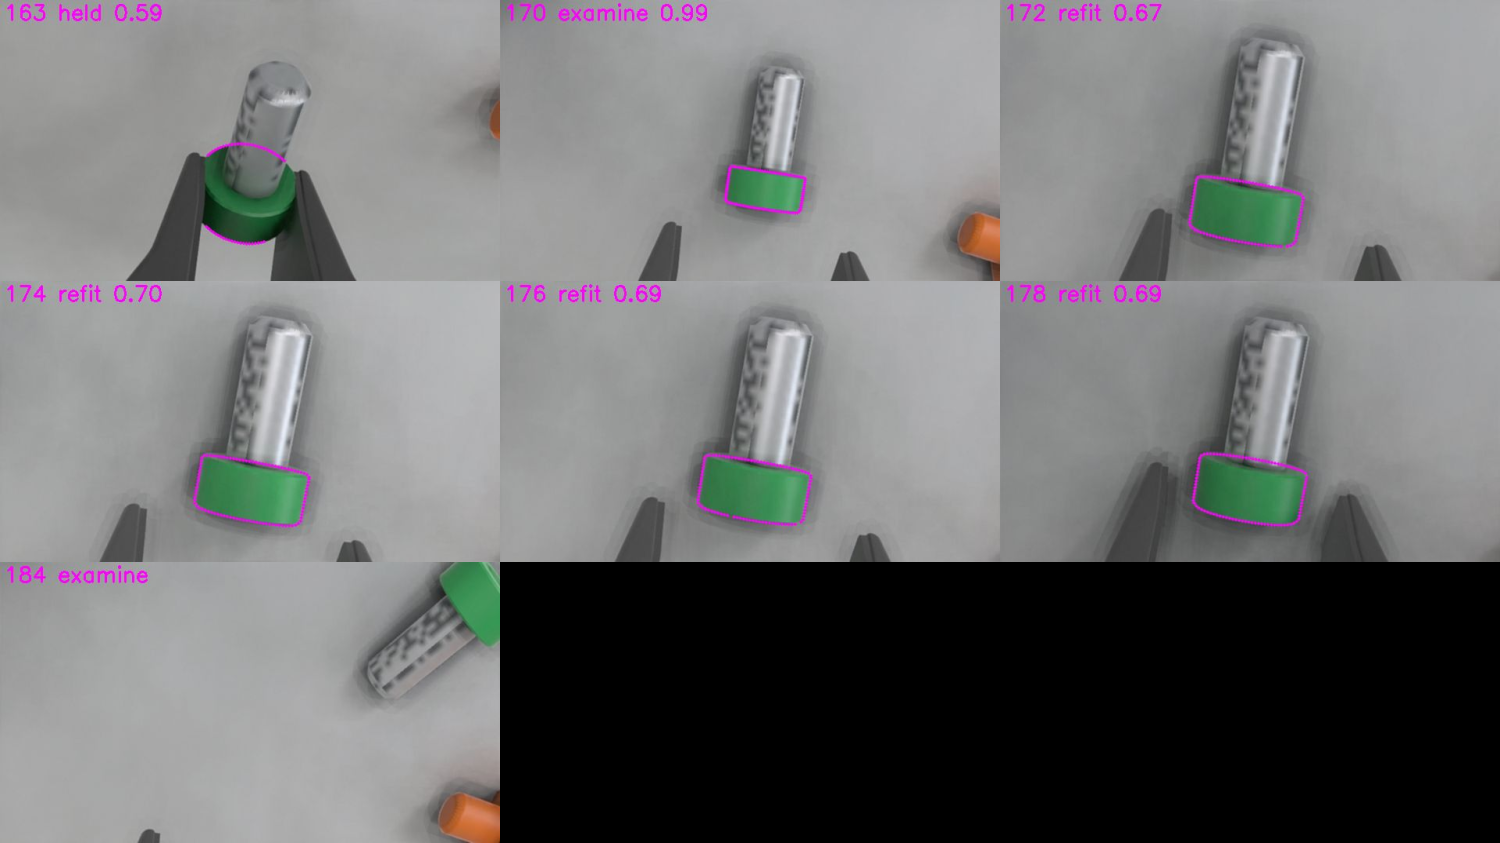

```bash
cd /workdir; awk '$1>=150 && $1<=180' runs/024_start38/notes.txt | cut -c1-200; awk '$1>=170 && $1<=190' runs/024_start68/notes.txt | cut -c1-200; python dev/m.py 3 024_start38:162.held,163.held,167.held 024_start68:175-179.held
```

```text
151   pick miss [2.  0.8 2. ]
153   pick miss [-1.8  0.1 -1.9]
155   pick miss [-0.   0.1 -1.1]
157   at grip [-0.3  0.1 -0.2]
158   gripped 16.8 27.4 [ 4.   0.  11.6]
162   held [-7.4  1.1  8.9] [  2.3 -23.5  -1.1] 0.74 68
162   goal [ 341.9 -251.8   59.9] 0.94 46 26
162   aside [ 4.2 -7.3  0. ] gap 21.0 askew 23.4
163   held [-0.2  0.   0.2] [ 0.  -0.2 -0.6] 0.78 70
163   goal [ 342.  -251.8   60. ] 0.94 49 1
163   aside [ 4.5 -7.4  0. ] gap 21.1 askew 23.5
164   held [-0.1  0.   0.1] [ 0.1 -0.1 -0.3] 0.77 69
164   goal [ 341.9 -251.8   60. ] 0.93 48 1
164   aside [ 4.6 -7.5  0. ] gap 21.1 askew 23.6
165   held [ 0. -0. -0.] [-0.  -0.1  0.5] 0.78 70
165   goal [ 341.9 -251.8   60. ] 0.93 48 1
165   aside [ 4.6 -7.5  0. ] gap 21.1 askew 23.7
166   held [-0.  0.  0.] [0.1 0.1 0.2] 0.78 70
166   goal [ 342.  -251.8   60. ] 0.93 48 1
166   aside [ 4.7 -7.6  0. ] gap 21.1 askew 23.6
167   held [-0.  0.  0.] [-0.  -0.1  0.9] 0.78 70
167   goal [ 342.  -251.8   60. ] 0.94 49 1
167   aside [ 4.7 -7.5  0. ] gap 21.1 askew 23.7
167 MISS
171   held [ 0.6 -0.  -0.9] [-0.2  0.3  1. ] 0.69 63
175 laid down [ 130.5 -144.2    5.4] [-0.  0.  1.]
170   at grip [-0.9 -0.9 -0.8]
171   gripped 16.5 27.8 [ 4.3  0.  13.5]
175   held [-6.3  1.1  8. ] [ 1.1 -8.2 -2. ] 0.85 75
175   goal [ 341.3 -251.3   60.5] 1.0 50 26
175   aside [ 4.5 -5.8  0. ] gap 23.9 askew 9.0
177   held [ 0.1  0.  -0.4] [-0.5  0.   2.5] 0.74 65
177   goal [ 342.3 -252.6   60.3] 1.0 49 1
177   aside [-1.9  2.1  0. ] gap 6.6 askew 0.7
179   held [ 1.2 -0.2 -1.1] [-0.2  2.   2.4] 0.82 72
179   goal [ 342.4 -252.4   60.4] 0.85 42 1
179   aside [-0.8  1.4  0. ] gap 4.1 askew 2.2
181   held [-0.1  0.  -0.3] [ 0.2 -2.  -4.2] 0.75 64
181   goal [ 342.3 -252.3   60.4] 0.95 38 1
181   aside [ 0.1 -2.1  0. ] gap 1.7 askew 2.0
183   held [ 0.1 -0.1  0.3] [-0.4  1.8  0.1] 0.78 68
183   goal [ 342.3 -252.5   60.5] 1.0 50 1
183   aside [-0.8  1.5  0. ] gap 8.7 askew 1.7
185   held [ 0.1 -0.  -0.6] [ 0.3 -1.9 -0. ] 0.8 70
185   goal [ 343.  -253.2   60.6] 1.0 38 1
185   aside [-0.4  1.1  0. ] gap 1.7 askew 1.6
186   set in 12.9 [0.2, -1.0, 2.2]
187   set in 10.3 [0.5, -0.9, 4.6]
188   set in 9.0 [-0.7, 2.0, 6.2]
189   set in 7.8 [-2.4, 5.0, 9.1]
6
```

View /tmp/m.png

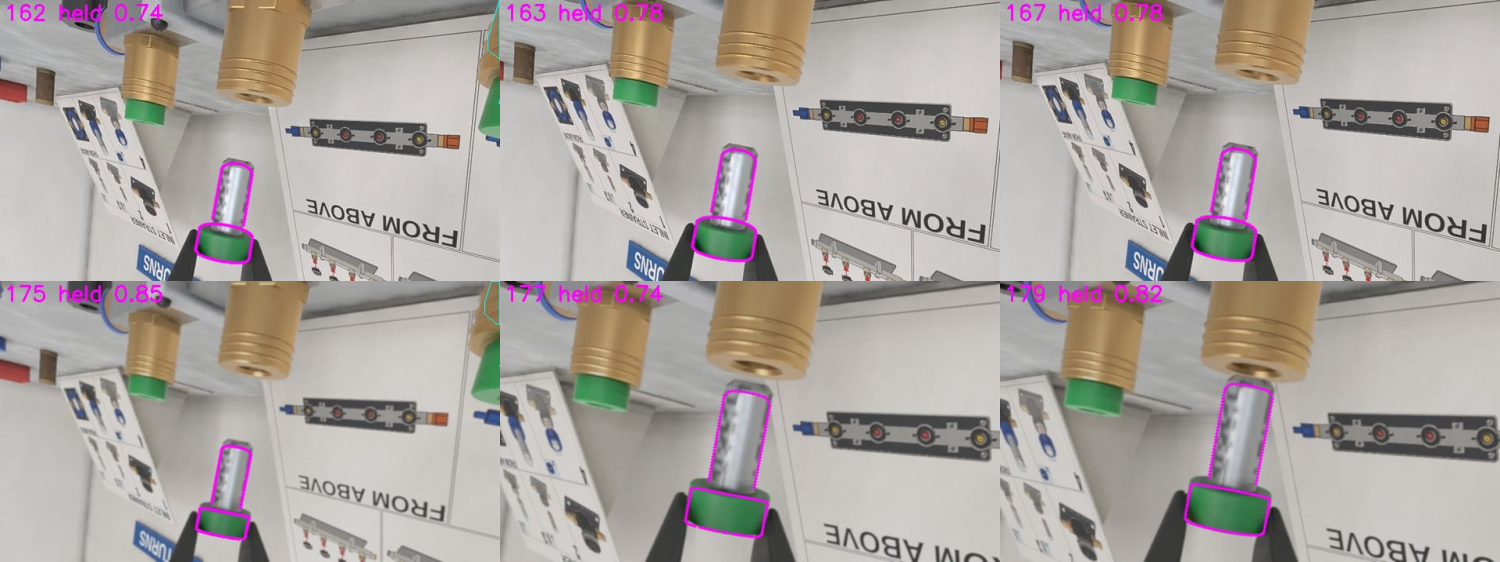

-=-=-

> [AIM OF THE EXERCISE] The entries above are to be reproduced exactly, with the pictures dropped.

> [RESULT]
```bash
cd /workdir; awk '$1>=150 && $1<=180' runs/024_start38/notes.txt | cut -c1-200; awk '$1>=170 && $1<=190' runs/024_start68/notes.txt | cut -c1-200; python dev/m.py 3 024_start38:162.held,163.held,167.held 024_start68:175-179.held
```

```text
151   pick miss [2.  0.8 2. ]
153   pick miss [-1.8  0.1 -1.9]
155   pick miss [-0.   0.1 -1.1]
157   at grip [-0.3  0.1 -0.2]
158   gripped 16.8 27.4 [ 4.   0.  11.6]
162   held [-7.4  1.1  8.9] [  2.3 -23.5  -1.1] 0.74 68
162   goal [ 341.9 -251.8   59.9] 0.94 46 26
162   aside [ 4.2 -7.3  0. ] gap 21.0 askew 23.4
163   held [-0.2  0.   0.2] [ 0.  -0.2 -0.6] 0.78 70
163   goal [ 342.  -251.8   60. ] 0.94 49 1
163   aside [ 4.5 -7.4  0. ] gap 21.1 askew 23.5
164   held [-0.1  0.   0.1] [ 0.1 -0.1 -0.3] 0.77 69
164   goal [ 341.9 -251.8   60. ] 0.93 48 1
164   aside [ 4.6 -7.5  0. ] gap 21.1 askew 23.6
165   held [ 0. -0. -0.] [-0.  -0.1  0.5] 0.78 70
165   goal [ 341.9 -251.8   60. ] 0.93 48 1
165   aside [ 4.6 -7.5  0. ] gap 21.1 askew 23.7
166   held [-0.  0.  0.] [0.1 0.1 0.2] 0.78 70
166   goal [ 342.  -251.8   60. ] 0.93 48 1
166   aside [ 4.7 -7.6  0. ] gap 21.1 askew 23.6
167   held [-0.  0.  0.] [-0.  -0.1  0.9] 0.78 70
167   goal [ 342.  -251.8   60. ] 0.94 49 1
167   aside [ 4.7 -7.5  0. ] gap 21.1 askew 23.7
167 MISS
171   held [ 0.6 -0.  -0.9] [-0.2  0.3  1. ] 0.69 63
175 laid down [ 130.5 -144.2    5.4] [-0.  0.  1.]
170   at grip [-0.9 -0.9 -0.8]
171   gripped 16.5 27.8 [ 4.3  0.  13.5]
175   held [-6.3  1.1  8. ] [ 1.1 -8.2 -2. ] 0.85 75
175   goal [ 341.3 -251.3   60.5] 1.0 50 26
175   aside [ 4.5 -5.8  0. ] gap 23.9 askew 9.0
177   held [ 0.1  0.  -0.4] [-0.5  0.   2.5] 0.74 65
177   goal [ 342.3 -252.6   60.3] 1.0 49 1
177   aside [-1.9  2.1  0. ] gap 6.6 askew 0.7
179   held [ 1.2 -0.2 -1.1] [-0.2  2.   2.4] 0.82 72
179   goal [ 342.4 -252.4   60.4] 0.85 42 1
179   aside [-0.8  1.4  0. ] gap 4.1 askew 2.2
181   held [-0.1  0.  -0.3] [ 0.2 -2.  -4.2] 0.75 64
181   goal [ 342.3 -252.3   60.4] 0.95 38 1
181   aside [ 0.1 -2.1  0. ] gap 1.7 askew 2.0
183   held [ 0.1 -0.1  0.3] [-0.4  1.8  0.1] 0.78 68
183   goal [ 342.3 -252.5   60.5] 1.0 50 1
183   aside [-0.8  1.5  0. ] gap 8.7 askew 1.7
185   held [ 0.1 -0.  -0.6] [ 0.3 -1.9 -0. ] 0.8 70
185   goal [ 343.  -253.2   60.6] 1.0 38 1
185   aside [-0.4  1.1  0. ] gap 1.7 askew 1.6
186   set in 12.9 [0.2, -1.0, 2.2]
187   set in 10.3 [0.5, -0.9, 4.6]
188   set in 9.0 [-0.7, 2.0, 6.2]
189   set in 7.8 [-2.4, 5.0, 9.1]
6
```

View /tmp/m.png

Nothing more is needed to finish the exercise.